ー橋梁の構造物モニタリングからは長山先生と取り組んでいくことになったわけですが、長山先生は同時送信フラッディングについて最初にお聞きになったとき、どう思われましたか?

長山:鈴木さんとは、まだ同時送信フラッディングが存在しない時代からの知り合いでした。その頃から同期計測とか同期通信を非常に厳密に考えられている方で、土木の観点からすると時刻同期というのは非常に重要なんですけど、その重要性を分かって研究されている電気情報系の方ってあまりいないので、「鈴木さんは非常に我々の関心を分かってくださる方だな、一緒にできるといいな」と思っていました。
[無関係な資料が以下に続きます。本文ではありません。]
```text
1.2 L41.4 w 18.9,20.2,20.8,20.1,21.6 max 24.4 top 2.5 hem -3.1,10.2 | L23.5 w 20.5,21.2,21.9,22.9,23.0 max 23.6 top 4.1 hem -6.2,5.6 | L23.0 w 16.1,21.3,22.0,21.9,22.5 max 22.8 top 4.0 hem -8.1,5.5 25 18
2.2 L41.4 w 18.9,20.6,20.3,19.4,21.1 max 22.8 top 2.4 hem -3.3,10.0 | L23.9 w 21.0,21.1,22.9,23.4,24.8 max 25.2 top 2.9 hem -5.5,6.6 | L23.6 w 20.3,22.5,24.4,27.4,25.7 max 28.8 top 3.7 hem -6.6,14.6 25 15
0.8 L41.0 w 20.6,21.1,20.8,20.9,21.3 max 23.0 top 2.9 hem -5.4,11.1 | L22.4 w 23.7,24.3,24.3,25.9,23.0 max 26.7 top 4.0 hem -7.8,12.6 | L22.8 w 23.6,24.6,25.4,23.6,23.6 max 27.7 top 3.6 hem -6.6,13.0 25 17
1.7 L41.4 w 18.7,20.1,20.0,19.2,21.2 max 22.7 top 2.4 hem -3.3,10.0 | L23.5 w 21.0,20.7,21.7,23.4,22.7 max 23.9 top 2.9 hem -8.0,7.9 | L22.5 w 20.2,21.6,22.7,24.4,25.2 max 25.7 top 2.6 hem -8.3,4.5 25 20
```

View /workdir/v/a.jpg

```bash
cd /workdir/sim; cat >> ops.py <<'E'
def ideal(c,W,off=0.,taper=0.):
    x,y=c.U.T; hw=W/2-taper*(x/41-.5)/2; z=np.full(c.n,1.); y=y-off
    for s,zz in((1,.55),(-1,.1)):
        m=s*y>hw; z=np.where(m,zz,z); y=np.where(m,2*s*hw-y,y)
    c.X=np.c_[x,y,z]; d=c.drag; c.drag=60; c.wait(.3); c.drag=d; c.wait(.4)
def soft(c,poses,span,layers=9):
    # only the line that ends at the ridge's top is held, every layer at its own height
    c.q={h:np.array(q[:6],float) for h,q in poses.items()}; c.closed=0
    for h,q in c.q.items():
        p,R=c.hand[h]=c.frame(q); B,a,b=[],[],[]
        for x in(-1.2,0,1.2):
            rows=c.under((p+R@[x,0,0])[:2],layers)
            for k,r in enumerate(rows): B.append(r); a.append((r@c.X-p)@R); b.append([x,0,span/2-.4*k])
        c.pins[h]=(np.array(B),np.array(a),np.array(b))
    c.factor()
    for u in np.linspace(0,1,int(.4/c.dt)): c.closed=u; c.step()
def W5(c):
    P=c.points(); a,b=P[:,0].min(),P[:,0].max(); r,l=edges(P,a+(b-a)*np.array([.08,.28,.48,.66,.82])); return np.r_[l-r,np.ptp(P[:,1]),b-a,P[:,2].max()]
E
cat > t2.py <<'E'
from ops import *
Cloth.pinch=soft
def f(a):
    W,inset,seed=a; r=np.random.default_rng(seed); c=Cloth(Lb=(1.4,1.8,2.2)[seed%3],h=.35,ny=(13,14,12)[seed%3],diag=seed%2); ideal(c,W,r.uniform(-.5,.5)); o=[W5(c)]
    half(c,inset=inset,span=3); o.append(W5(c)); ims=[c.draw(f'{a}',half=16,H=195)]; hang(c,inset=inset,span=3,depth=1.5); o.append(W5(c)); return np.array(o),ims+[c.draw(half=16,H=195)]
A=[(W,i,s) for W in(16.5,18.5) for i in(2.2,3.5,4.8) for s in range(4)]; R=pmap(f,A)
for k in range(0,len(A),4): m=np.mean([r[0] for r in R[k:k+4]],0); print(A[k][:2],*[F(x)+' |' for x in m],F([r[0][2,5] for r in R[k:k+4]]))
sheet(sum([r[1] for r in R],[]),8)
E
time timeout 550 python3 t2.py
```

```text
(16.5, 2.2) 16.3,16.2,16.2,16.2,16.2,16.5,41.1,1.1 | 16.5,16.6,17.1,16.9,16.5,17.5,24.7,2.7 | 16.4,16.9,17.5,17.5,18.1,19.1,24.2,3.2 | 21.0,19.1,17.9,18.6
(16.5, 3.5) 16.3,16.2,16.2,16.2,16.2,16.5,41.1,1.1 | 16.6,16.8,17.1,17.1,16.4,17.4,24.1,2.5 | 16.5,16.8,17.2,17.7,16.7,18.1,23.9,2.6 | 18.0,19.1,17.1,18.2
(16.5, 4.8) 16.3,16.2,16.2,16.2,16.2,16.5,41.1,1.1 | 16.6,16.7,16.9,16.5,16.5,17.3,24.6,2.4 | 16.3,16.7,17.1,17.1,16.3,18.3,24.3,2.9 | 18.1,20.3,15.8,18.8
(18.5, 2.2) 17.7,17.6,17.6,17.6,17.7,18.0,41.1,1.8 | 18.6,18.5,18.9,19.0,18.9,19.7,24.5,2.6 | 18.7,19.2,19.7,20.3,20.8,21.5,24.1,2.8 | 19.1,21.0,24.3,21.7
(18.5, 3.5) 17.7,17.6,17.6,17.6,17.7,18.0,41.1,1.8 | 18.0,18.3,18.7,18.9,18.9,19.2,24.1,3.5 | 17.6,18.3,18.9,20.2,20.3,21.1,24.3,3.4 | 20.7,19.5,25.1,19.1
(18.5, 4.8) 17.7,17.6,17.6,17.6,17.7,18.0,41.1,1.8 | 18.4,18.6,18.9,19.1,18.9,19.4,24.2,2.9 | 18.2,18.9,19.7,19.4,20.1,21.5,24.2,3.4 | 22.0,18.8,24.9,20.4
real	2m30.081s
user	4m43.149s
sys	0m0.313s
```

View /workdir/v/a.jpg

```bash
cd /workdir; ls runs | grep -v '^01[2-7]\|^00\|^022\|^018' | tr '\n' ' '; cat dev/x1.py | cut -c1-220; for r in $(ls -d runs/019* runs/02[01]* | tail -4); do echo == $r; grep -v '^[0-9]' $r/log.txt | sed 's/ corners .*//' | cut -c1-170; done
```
その頃、既存の振動計測システムではなかなか我々の要件を満たすものがなかったので、自分たちでプログラミングをして、秋葉原で部品を買ってきたりして自前のシステムを作ったりしていたんですが、初めて鈴木さんが同時送信フラッディングの論文を紹介してくださったときには、仕組みや原理からしてシンプルなものだったので面白そうだなと思いました。そこから先は「もうここにのっかっていこうかな」と。

鈴木:我々からみても、この通信プロトコルが稀有なものとか、これじゃないとダメという感覚を持ってくれる人がなかなかいなかったので、そこにのっかってくれたのはとても有難いことで、僕自身もかなりモチベートされました。それがなかったらここまでやっていなかったかもしれないです。

長山:やっぱりマルチホップの煩雑性とかそういう問題を全部解決してしまうという点が「すごいな」と思いましたね。そういう気持ちをお互いに抱けたので一緒にやってきたんだと思います。

ーマルチホップの煩雑性とは具体的にはどういうことですか?

長山:他のマルチホップ無線でも、力技でシステムを作ろうと思えば多分作れるんですよね。例えば、レインボーブリッジで振動を計測しようと思ったら、それ用にカスタマイズしていけば、時間をかけて頑張ればできると思うんですけど。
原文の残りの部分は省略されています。